None of it was real. Lauren Hashian addressed it with good humor on a Sunday morning and moved on.

Who Is Lauren Hashian?

Lauren Hashian is not primarily known as Dwayne Johnson’s wife, although that is frequently how she is described.

She is the daughter of Sib Hashian, the drummer for Boston, one of the best-selling rock bands in American history, who died in March 2017 while performing on a Legends of Rock cruise.

Lauren is a singer and songwriter who has released her own music independently and has maintained a lower public profile than her husband despite being connected to one of the most visible human beings on the planet.

She and Dwayne have been together since 2007. They married on August 18, 2019, in Hawaii in what was widely described as a surprise wedding.

Their two daughters are Jasmine, who is 10, and Tiana, who just turned 8. Dwayne also has a 24-year-old daughter named Simone, known professionally as Ava in WWE, where she is a professional wrestler, from his previous marriage to Dany Garcia.

Garcia and Johnson have maintained a famously cooperative co-parenting and professional relationship. Garcia is also his business partner and manager.

The Birthday That Was Actually Happening

While AI-generated photos of Lauren giving birth in Miami were circulating on Facebook, the actual Johnson-Hashian family was doing something considerably more grounded. Celebrating Tiana’s 8th birthday with a KATSEYE-themed party.

KATSEYE is a pop girl group that Tiana is clearly devoted to. The party happened on April 17, Tiana’s actual birthday, and Dwayne documented it on Instagram with characteristic enthusiasm.

He posted a tribute on April 20 calling Tiana “our anchor of pure love, joy, crazy humor and always down to put in the work, and step outta the box.” The caption ended with “We love U baby girl. Pinky’s Up.”

The birthday cake was homemade. It had KATSEYE song titles written on it, a fondant replica of the sandwich featured on the cover art for the group’s single “Gnarly,” a sparkly “8” candle and a photo of the KATSEYE members.

Dwayne tagged the post with the hashtag “#HomemadeCake4TheWin,” a detail that says something specific about a man who is reportedly one of the highest-paid actors alive taking the time to make a cake from scratch for his daughter’s KATSEYE party.

This is the actual family life of Dwayne Johnson and Lauren Hashian in April 2026: homemade cakes, KATSEYE parties, and Lauren posting on Instagram Stories to gently inform Facebook that she did not, in fact, have two babies in Miami over the weekend.

Fake AI Images And The Impact On Celebrities

The Lauren Hashian situation is a minor and lighthearted example of something that has become a genuine problem for celebrities and the public alike.

Generative AI tools capable of producing photorealistic images of any person in any scenario have become widely accessible and require almost no technical skill to use.

The content produced by these tools spreads through social media platforms, particularly Facebook, which has a large population of older users who may be less familiar with AI-generated media and less skeptical of what they see in their feeds.

Celebrities with large, engaged audiences and recognizable faces are obvious targets because their likenesses produce high engagement when placed in dramatic or surprising scenarios.

Hashian and Johnson fit that profile exactly.
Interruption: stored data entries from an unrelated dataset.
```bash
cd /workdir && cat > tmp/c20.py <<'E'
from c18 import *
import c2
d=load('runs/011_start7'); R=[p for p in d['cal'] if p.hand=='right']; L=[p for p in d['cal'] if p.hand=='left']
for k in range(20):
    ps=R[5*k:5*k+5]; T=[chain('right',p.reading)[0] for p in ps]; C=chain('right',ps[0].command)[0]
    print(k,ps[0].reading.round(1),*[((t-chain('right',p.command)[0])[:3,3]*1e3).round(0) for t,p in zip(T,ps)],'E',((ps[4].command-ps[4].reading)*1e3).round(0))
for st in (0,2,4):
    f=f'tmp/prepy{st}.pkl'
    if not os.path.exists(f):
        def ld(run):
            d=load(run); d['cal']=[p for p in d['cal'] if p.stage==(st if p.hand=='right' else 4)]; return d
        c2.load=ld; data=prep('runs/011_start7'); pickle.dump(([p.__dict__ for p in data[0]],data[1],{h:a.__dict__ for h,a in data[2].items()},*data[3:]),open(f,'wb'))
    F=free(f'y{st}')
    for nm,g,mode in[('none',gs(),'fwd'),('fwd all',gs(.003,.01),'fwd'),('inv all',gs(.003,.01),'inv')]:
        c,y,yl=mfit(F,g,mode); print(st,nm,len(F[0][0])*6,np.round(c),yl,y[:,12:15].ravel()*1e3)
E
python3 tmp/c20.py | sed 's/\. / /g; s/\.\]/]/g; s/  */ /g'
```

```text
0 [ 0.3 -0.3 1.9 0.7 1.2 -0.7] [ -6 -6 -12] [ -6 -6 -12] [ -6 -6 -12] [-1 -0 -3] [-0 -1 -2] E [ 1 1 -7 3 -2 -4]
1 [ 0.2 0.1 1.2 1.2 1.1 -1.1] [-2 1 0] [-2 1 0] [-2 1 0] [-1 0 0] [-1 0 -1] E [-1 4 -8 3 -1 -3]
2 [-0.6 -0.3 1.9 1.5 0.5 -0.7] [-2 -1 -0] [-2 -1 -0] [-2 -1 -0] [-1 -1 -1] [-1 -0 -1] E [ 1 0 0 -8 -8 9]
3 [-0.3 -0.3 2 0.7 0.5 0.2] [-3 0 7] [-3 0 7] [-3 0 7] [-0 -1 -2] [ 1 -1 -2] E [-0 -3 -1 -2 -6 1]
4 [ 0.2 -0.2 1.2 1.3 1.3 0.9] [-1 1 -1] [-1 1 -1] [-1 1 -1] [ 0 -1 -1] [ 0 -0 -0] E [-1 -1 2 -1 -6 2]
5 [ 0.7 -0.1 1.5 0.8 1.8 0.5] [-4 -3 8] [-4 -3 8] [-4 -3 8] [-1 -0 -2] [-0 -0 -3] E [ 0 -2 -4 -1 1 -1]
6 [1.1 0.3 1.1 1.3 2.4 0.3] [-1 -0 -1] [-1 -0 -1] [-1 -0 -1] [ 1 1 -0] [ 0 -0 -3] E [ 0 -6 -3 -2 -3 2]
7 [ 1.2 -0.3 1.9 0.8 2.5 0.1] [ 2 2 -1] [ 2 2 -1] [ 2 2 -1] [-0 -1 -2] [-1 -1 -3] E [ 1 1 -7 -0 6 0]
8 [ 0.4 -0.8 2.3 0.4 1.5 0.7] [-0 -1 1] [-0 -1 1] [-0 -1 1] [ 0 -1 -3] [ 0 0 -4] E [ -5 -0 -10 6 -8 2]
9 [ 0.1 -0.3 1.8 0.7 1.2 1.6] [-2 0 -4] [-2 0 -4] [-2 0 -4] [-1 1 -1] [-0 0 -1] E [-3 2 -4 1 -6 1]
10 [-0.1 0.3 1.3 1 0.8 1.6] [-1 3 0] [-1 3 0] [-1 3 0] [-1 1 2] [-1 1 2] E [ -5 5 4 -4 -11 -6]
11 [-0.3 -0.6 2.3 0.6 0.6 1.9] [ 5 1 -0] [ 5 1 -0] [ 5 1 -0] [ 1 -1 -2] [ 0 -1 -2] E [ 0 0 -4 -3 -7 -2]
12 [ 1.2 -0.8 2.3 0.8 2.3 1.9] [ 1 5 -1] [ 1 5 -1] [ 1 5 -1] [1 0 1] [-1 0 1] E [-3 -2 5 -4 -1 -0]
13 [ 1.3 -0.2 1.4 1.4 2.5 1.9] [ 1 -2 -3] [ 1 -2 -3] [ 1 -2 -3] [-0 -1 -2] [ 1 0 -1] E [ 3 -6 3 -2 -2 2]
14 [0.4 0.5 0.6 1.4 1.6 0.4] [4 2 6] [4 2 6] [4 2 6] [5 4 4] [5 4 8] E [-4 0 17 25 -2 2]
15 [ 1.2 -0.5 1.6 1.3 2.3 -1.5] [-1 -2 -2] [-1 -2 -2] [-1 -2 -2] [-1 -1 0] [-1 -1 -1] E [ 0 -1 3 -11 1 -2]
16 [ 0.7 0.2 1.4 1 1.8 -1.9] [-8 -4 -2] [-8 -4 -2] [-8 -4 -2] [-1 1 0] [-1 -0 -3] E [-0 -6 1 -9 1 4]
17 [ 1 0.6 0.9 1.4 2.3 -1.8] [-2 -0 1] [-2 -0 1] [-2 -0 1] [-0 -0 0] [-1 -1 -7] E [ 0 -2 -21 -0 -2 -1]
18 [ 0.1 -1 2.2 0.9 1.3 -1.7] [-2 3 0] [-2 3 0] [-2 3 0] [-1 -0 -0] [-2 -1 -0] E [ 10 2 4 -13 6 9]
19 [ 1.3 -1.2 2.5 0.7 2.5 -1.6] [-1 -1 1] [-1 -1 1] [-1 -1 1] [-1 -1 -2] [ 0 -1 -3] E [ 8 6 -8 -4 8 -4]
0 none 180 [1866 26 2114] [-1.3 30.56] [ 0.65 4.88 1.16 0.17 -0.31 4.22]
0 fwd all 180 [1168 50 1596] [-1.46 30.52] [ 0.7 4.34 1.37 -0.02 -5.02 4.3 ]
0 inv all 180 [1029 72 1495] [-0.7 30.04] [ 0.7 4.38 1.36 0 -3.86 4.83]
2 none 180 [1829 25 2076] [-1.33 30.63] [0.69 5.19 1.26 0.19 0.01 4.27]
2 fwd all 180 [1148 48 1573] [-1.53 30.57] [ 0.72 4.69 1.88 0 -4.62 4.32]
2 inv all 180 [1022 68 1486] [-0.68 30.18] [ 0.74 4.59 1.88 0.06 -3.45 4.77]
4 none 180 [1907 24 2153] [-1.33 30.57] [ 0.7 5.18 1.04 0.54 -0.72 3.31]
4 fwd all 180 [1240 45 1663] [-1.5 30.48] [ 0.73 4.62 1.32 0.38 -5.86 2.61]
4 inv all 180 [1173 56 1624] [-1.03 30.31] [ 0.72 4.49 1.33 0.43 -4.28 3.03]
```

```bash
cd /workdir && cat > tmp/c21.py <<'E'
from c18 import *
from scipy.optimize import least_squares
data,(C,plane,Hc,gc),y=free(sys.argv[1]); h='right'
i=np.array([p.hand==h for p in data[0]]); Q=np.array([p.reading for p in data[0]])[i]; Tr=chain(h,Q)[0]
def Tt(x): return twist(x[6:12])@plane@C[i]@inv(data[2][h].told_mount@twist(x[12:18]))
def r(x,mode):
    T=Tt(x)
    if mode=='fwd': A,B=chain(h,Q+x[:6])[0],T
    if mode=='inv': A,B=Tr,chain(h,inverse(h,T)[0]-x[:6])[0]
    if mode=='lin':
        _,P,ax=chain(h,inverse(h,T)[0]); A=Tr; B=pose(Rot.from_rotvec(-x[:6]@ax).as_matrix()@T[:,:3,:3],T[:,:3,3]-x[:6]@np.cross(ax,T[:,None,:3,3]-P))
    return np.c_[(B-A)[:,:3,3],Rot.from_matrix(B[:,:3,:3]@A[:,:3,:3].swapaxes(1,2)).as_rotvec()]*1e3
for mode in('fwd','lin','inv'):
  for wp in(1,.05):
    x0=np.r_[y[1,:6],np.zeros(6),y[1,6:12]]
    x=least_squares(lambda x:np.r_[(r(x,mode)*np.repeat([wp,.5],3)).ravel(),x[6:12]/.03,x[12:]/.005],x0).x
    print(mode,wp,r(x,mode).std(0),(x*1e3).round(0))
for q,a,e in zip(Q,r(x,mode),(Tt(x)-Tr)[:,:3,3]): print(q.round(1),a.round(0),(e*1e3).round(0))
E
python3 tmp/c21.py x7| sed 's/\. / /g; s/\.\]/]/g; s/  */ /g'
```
The images that circulated were specific enough, a hospital setting, Miami as a named location, both Dwayne and Lauren’s faces, to feel like something that might have actually happened and been photographed.

What actually happened on April 26 was that Lauren Hashian looked at an AI-generated photo of herself supposedly giving birth in Miami and chose to find it funny.

“I thought we’d all enjoy a good Sunday laugh.”

In an information environment where this kind of misinformation is spreading constantly and often gets addressed with frustration or legal threats, her response, two Instagram Stories, a joke about having twins, and no apparent concern, is worth noting as a model for how to handle something that cannot be entirely stopped and can at least occasionally be laughed at.

The family has two daughters, 10 and 8 years old. One of them just had a KATSEYE birthday party with a homemade cake. There were no new babies in Miami.